I got a call from my daughter (my wife put her up to it because she's sneaky) asking if she could have a kitten. I'm very bad about telling my wife and daughter "no," so I agreed. Provided, of course, I got to name the kitten anything I wanted.
So, The Cheat (named for the character on the Homestar Runner site) came to live with us. Now, The Cheat is a girl cat (I know the real The Cheat is male -- don't hassle me), so I told my wife to go get the thing spade. I told her that at least once a week until it was obvious the cat was knocked up, in fact.

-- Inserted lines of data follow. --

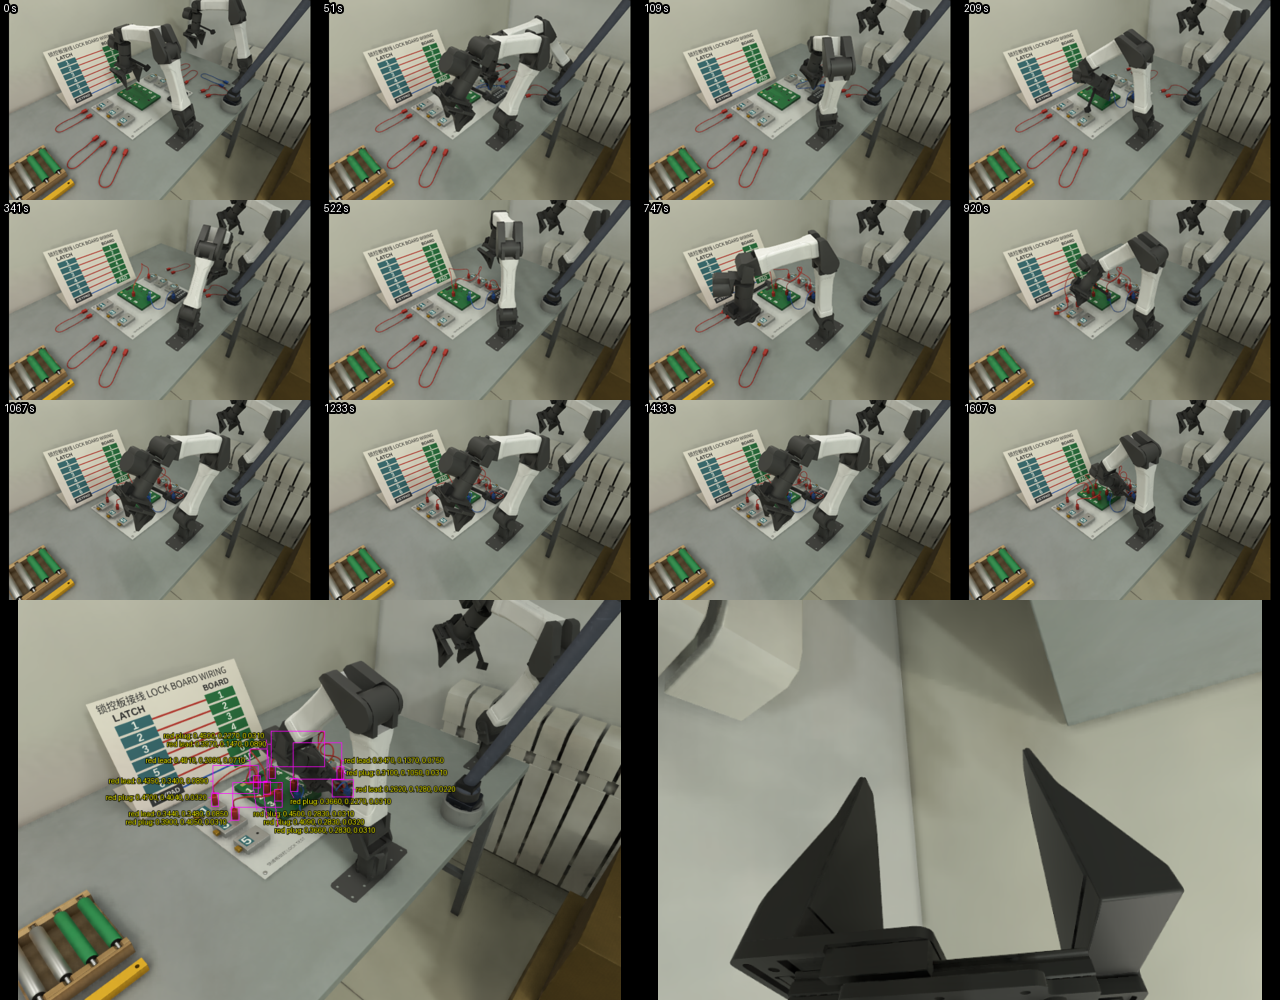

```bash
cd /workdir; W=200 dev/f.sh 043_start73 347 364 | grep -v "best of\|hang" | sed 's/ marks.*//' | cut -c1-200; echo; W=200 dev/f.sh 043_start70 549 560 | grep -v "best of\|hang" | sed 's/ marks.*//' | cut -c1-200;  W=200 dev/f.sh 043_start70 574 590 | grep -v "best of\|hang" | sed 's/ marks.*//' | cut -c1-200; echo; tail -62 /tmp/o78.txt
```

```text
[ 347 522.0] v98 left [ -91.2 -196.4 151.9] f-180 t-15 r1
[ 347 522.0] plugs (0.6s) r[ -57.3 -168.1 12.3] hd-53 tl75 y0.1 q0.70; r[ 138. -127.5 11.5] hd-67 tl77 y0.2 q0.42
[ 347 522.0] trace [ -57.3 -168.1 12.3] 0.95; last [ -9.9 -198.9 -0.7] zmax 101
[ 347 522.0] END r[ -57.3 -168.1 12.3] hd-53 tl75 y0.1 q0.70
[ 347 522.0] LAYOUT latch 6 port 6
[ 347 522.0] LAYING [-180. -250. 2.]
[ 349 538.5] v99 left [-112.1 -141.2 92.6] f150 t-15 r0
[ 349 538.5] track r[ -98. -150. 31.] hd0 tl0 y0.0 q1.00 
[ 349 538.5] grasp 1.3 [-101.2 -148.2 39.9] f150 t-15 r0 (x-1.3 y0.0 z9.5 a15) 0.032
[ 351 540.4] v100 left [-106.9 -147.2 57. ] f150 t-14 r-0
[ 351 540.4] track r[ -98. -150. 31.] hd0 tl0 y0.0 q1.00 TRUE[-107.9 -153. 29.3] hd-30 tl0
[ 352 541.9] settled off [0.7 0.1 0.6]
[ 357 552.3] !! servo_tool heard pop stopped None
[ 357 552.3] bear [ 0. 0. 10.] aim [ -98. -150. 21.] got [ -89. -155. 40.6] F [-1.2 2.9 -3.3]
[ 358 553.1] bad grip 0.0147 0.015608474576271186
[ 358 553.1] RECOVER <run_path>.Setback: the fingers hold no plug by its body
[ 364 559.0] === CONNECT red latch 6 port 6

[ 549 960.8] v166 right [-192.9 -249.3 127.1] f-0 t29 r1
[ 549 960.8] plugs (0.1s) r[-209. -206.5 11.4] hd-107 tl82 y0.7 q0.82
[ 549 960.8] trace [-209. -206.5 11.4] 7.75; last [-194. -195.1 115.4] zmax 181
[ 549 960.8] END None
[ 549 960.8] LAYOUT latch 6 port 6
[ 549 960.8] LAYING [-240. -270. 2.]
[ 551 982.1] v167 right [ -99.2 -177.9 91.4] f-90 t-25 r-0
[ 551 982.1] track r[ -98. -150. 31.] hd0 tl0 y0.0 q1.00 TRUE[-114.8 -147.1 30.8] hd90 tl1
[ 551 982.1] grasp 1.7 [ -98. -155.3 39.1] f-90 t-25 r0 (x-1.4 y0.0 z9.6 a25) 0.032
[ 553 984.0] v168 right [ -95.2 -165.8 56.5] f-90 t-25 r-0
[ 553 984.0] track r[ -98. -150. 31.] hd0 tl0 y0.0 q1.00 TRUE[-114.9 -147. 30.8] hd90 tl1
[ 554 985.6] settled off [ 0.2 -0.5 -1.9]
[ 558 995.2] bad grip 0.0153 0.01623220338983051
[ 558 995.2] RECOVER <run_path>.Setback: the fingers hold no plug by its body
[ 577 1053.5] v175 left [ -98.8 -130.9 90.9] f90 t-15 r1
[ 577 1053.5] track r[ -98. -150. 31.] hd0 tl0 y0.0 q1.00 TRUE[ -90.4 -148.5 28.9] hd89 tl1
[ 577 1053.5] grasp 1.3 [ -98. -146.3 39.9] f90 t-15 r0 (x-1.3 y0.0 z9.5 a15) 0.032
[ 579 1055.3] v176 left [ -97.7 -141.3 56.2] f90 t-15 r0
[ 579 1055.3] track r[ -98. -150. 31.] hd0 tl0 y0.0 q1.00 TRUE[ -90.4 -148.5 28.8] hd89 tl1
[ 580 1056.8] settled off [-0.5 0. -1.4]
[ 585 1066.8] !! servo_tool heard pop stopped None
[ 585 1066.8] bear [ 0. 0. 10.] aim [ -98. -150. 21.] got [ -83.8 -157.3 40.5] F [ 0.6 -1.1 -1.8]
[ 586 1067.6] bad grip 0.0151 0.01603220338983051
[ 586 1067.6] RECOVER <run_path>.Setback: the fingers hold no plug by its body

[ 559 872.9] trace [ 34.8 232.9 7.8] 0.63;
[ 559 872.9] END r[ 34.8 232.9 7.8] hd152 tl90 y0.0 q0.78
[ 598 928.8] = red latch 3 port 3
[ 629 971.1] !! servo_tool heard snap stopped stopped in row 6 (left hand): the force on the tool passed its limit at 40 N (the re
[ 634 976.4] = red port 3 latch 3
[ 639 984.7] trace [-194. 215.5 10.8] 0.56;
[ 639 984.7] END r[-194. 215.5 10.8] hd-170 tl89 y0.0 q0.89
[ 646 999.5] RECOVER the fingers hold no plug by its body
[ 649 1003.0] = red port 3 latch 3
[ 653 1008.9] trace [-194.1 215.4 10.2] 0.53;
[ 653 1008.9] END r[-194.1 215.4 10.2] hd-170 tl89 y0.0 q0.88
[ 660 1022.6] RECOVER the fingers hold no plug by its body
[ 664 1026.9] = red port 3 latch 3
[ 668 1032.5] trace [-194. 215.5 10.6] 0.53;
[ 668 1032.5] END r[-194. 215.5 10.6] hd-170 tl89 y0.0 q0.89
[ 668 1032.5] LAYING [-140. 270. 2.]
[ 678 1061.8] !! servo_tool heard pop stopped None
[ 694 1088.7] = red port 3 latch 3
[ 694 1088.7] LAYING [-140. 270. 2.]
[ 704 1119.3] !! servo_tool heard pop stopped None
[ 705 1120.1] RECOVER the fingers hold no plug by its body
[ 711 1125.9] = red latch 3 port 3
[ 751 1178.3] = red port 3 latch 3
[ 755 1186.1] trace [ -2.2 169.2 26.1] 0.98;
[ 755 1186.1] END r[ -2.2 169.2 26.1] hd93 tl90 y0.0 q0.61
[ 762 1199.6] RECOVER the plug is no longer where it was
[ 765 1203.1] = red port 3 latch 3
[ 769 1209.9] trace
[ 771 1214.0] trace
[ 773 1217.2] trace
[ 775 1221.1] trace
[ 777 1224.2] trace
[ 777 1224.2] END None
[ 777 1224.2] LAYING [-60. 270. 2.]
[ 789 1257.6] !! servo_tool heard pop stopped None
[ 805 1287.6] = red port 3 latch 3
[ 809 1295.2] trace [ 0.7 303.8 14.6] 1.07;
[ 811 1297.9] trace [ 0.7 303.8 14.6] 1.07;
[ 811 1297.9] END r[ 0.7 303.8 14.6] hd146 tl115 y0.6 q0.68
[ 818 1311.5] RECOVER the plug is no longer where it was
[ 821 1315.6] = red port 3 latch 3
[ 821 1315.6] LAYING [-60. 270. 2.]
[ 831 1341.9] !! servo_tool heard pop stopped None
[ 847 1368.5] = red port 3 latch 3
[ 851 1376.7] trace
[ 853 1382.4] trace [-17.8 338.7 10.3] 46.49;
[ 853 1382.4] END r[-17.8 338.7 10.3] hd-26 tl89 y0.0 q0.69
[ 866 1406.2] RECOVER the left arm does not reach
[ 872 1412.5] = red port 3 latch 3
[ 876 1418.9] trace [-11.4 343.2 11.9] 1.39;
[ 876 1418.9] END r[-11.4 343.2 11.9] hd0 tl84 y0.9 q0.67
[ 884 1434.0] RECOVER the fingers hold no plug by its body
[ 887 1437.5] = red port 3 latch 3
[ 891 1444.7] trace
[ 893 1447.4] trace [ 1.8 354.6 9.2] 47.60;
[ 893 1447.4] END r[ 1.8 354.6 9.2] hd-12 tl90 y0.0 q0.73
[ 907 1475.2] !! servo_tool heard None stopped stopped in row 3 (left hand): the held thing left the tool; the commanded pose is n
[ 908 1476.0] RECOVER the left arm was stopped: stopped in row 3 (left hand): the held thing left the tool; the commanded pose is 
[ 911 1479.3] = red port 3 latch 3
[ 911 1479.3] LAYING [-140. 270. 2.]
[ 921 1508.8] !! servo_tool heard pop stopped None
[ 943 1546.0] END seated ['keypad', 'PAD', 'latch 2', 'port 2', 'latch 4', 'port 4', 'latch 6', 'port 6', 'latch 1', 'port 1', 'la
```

The Cheat had kittens the other day. The problem with kittens, of course, involves getting rid of them. That usually requires standing in the parking lot of the local Wal-Mart or Kroger for a day and trying to con people into taking one (we wound up with The Cheat as the result of one of those conning sessions, by the way).
I'm not wasting a Saturday standing in a parking lot with a bunch of kittens. A friend of mine had a brilliant idea -- give away a case of beer with every free kitten.
Ah, that would work perfectly. Since there are obvious problems that come with giving beer away in public (particularly since I live in a dry county), an ad could be run in the classifieds and the offers would roll in. This is Arkansas, after all, and who around here doesn't love free beer?
It would be a cheap way to get rid of the kittens, too. The classified ad would be free. I wouldn't give away premium beer for free, so four cases of Milwaukee's Best Light would only cost about $48. By the way, everyone with any sense of national pride should join me in refusing to buy anything made by those rascals at Anheuser-Busch. Selling out to the Belgians. Good grief. So, my kitten beer would be cheap, indeed, but at least Anheuser-Busch wouldn't be the ones making it.
We'd have to take some precautions, however, as there's always the chance that the kind of person who would take a kitten in hopes of getting some free beer might be a no-goodnik. Prefacing the classified ad with "free to good home," then, would at least show that we tried to find a suitable owner. Good enough.
My wife has objected to the brilliant marketing plan. Typical.